The mammoth of all multistate settlements, reached long before Thursday’s announced settlement on mortgage fraud, was the Tobacco Master Settlement of 1998.
All the states and territories signed on to the settlement with tobacco companies, which promised $206 billion to be split up over 25 years.
Colorado received its first payment in 1999. The amounts have dwindled steadily, in part because of the overall slowing sales of tobacco that generate the money. Colorado expects to receive $89.2 million from the tobacco settlement this fiscal year, down from $94.6 million in 2009-10.
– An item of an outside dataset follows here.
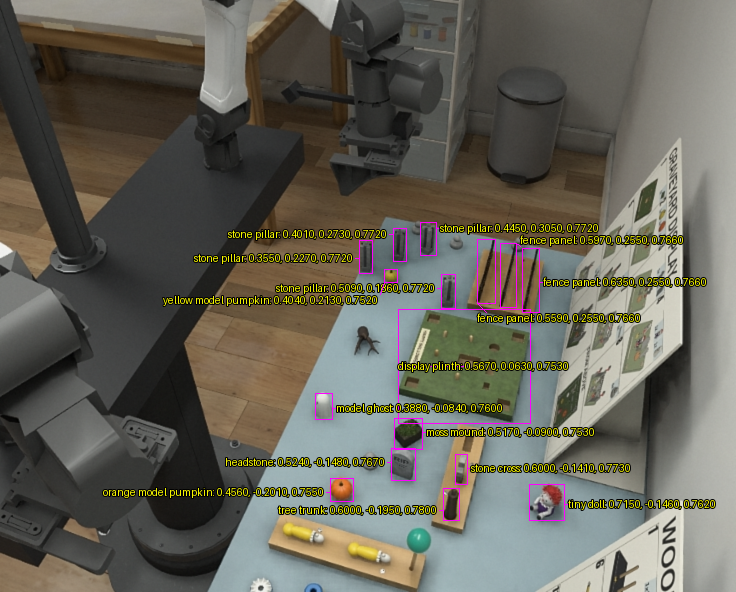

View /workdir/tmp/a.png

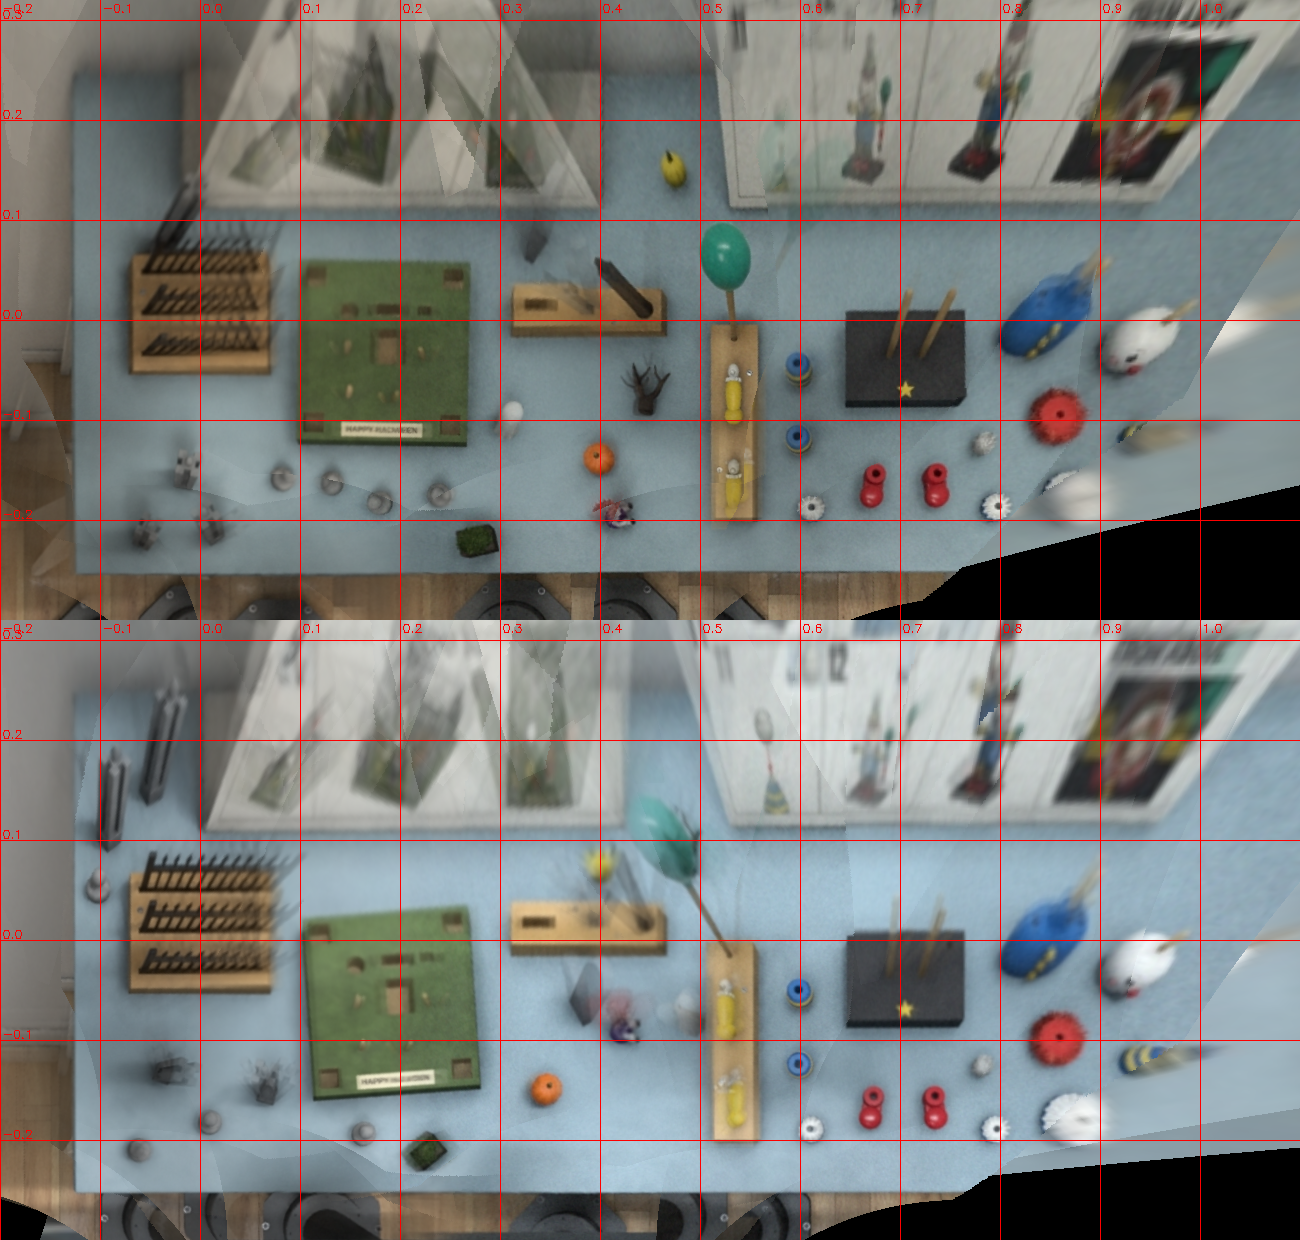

The money is distributed in large and small chunks to various state programs and has often been a sandbox for different legislative priorities to play out. Tobacco-law proponents have argued the bulk of the money should go to smoking-cessation and treatment programs, but in tough economic times, the big payments were just too much for strapped budget planners to ignore.
This year, the largest portions of the money go to the children’s health plan, for insurance subsidies, at $24.1 million. Another large amount, $12.7 million, goes to a state public-health program sending nursing assistance to the homes of new mothers, to improve parenting and save health costs down the road. Another $13.9 million goes to the University of Colorado Denver health campus.
In a sign of how quickly new pots of money get claimed by interest groups, the Campaign for Tobacco-Free Kids estimates that less than 2 percent of this year’s $25.6 billion in national tobacco settlement money is going toward smoking cessation and prevention.